Generational poverty would be a repeating theme in her work as a social worker and that continued as she moved to Colorado, where she started working with adults in need of emergency case management. She went on to serve low-income senior citizens, and then she licensed foster care homes and adoptive families. She became a licensed foster parent to a teen mom and her two small children, in order to see what foster families were dealing with that social workers needed to know. While working for various nonprofits, Erika faced the challenges that come with trying to introduce creative solutions within often understaffed and underfunded agencies.

In 2011, Erika won a scholarship to attend the South By Southwest Interactive Conference, thanks to a proposal for how to leverage technology to have impact in the community with a large Denver music festival as the inspiration. It was at SXSW that she met like-minded professionals who agreed that thinking outside of the box was the only way to really help underserved populations.
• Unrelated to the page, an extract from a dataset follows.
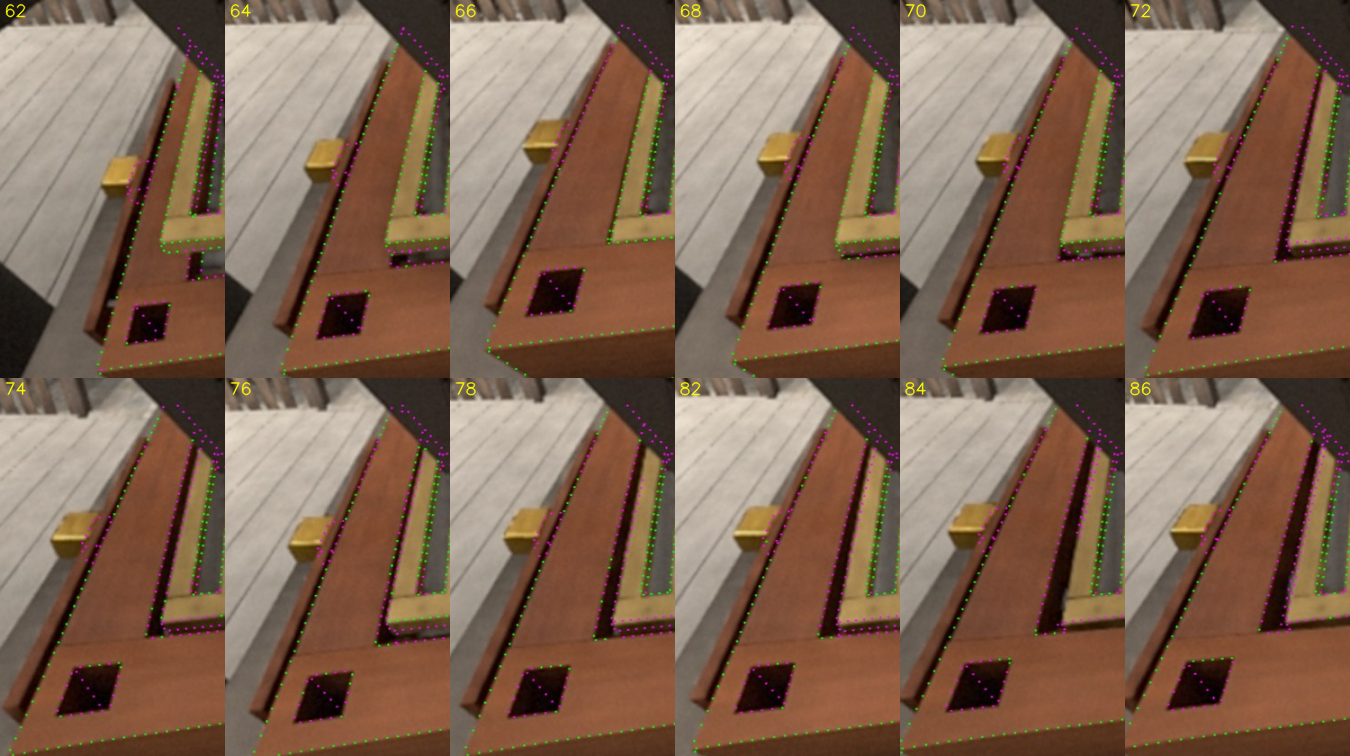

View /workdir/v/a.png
It was there that the idea of starting a for-profit Social Enterprise really became a concrete goal.

In 2012, the adoption/foster care agency that Righter was working for closed down suddenly, and she found herself at a crossroads. She could either continue as a nonprofit worker or become a bridge for the nonprofit world to the rest of the community. She decided to take the plunge and established Hope Tank, a gift store with a social mission in February of 2012. While growing Hope Tank, Erika continued to work in the social work field as a Chafee worker with youth aging out of the foster care system.

Erika relocated the store in 2013 to the up-and-coming Baker neighborhood in Denver, and she committed herself full time to building the business to its full potential. Erika sees Hope Tank as a platform to engage the community in giving back in meaningful ways. The power of Hope Tank is that it is accessible to people of all ages, backgrounds, and socioeconomic status. Hope Tank breaks down barriers between the average person and their perceived lack of ability to affect change.

Entering the eighth year in operation, Hope Tank has become a hub for changemakers, students, dreamers, business owners, as well as those who are underserved like our veterans, disabled artists, and at-risk youth. The store sees around 40,000 customers come through the doors annually, and that means 40,000 touch points for our awesome nonprofit partners which have the potential to turn those customers into donors, volunteers, and allies.

In addition to running the store, Righter consults with for-profit businesses about their giving plans, does speaking engagements for people all ages to learn about how they can affect positive change in their communities, and also mentors diverse populations to help them achieve financial success through commerce. Erika credits unique collaborations with other businesses as key to the success of the work she does. Erika believes that Business for Good is here to stay and that all types of businesses, whether small or large, need to look at their impact in the community in order to grow to their full brand potential. She serves on the Mayor’s Office of Strategic Partnerships to advocate on behalf of small businesses and nonprofits that work with the City of Denver.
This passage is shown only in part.